Quelles géographies pour étudier  l’environnement ?

« Dans ce grand bain des recherches sur l’environnement, la géographie témoigne d’une position ambiguë, enviable et fragile ». Enviable, car elle dispose, traditionnellement,  d’un corpus de concepts et de pratiques à même de comprendre l’Anthropocène. Fragile, car elle est encore parcourue de débats internes. Son pôle biophysique (géographie physique ou biophysique) se base sur des approches empiriques où le terrain occupe une large place et qui combinent observations, mesures, analyses de laboratoire et modélisation de processus. Son pôle social (géographie de l’environnement) s’appuie sur l’idée que le réel existe avant tout dans l’esprit qui l’organise, parfois dans une visée politique. « L’objectif de cet ouvrage est de présenter la contribution des approches naturalistes à la géographie de l’environnement. […] Il est une proposition complémentaire aux manuels de géographie de l’environnement optant pour une entrée plus sociale ou thématique et aux manuels développant les branches de géographie physique (géomorphologie, climatologie,…). […] Il présente des approches naturalistes en géographie ayant intégrées les dimensions sociales qui interagissent en permanence avec les composantes biophysiques de l’environnement ».
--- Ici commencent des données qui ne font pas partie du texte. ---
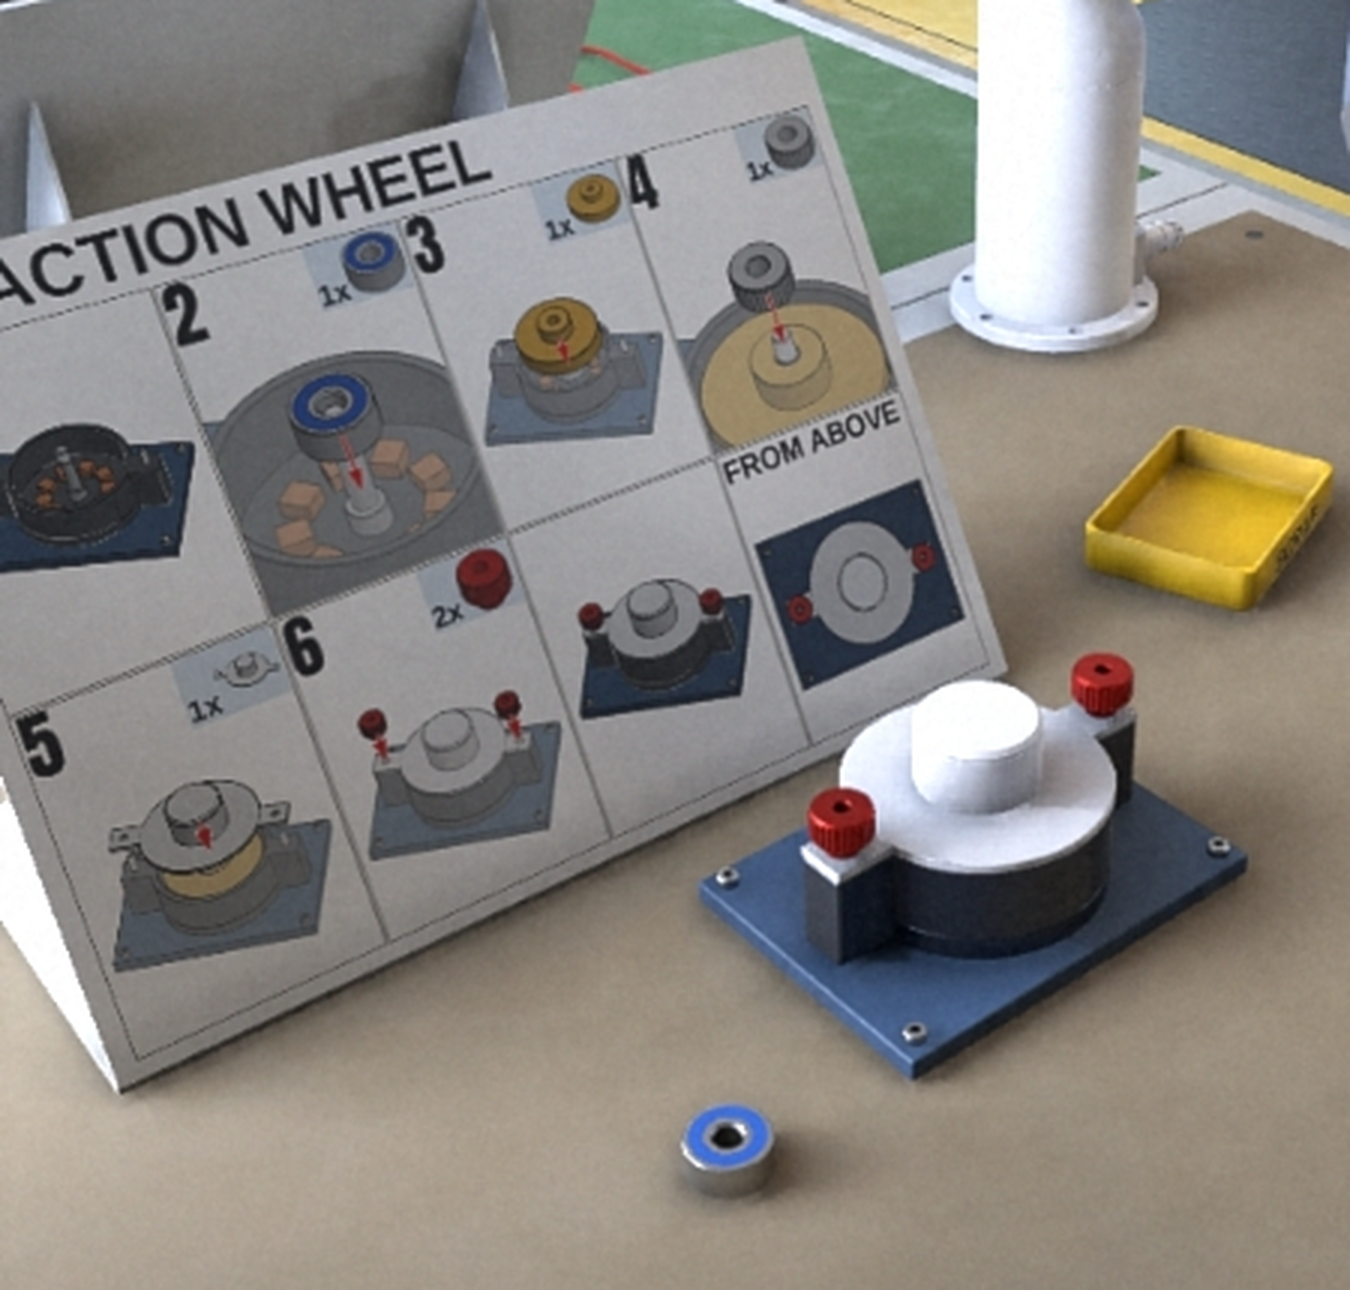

Positions, concepts, méthodes, objets d’une Géographie de l’environnement

Les deux premières parties intéresseront davantage les chercheurs et les étudiants. La première partie  (Positions et Concepts) est une réflexion épistémologique sur la nature des milieux et la dimension biophysique de l’environnement. Le concept d’anthropisation semble ici essentiel, tant les activités humaines jouent un rôle de plus en plus important dans le façonnement de l’environnement. Les questionnements classiques de la géographie autour des notions de paysage, de ressource, de contrainte et de risque ont ici toute leur place. La question des interactions entre la nature et les sociétés peuvent alors être illustrées par des géo-systèmes, de plus en plus hybrides. La deuxième partie (Méthodes) traite davantage des pratiques méthodologiques nécessaires à la production de données biophysiques. Les deux parties suivantes (Trajectoires et Objets) peuvent fournir les bases d’études de cas, notamment au lycée, pour les enseignants de Géographie. Elles présentent des exemples de trajectoires de géo-systèmes en intégrant une démarche géo-historique et/ou géo-archéologique. L’étude de la construction de l’aléa (torrentiel) et de l’incertitude face aux cours d’eau de montagne et de piémont illustre ainsi les évolutions des représentations sociales du risque et ses conséquences spatiales. Plusieurs thèmes environnementaux sont aussi abordés en lien avec le réchauffement climatique et ses effets sur l’environnement (exemple du permafrost de montagne).

Expertiser et enseigner

Enfin, la dernière partie est consacrée au métier de géographe biophysicien et ses évolutions. Il doit par exemple être capable de proposer des options en matière de gestion de l’érosion littorale, véritables outils de décision pour les politiques. L’expertise géomorphologique s’imposera d’autant plus que l’offre universitaire (mais aussi ante-universitaire) permettra de former des étudiants capables d’interagir dans un débat, de dialoguer avec les autres disciplines scientifiques et les acteurs d’un territoire pour établir des diagnostics et des scenarii précis.

Une place renouvelée de la Géographie face aux questions environnementales ?

Au final, ce manuel rend compte des transformations progressives de la géographie biophysique en plein renouvellement de ses objets, ses méthodes et ses pratiques. Conscients que la nature contemporaine est un hybride, les géographes biophysiciens ne peuvent plus étudier les processus biophysiques comme extérieurs aux pratiques humaines et à leurs conséquences cumulées dans un temps long. L’affirmation des questions environnementales devraient encore davantage stimuler le développement de cette géographie de l’environnement, qui se veut plus politique et plus engagée.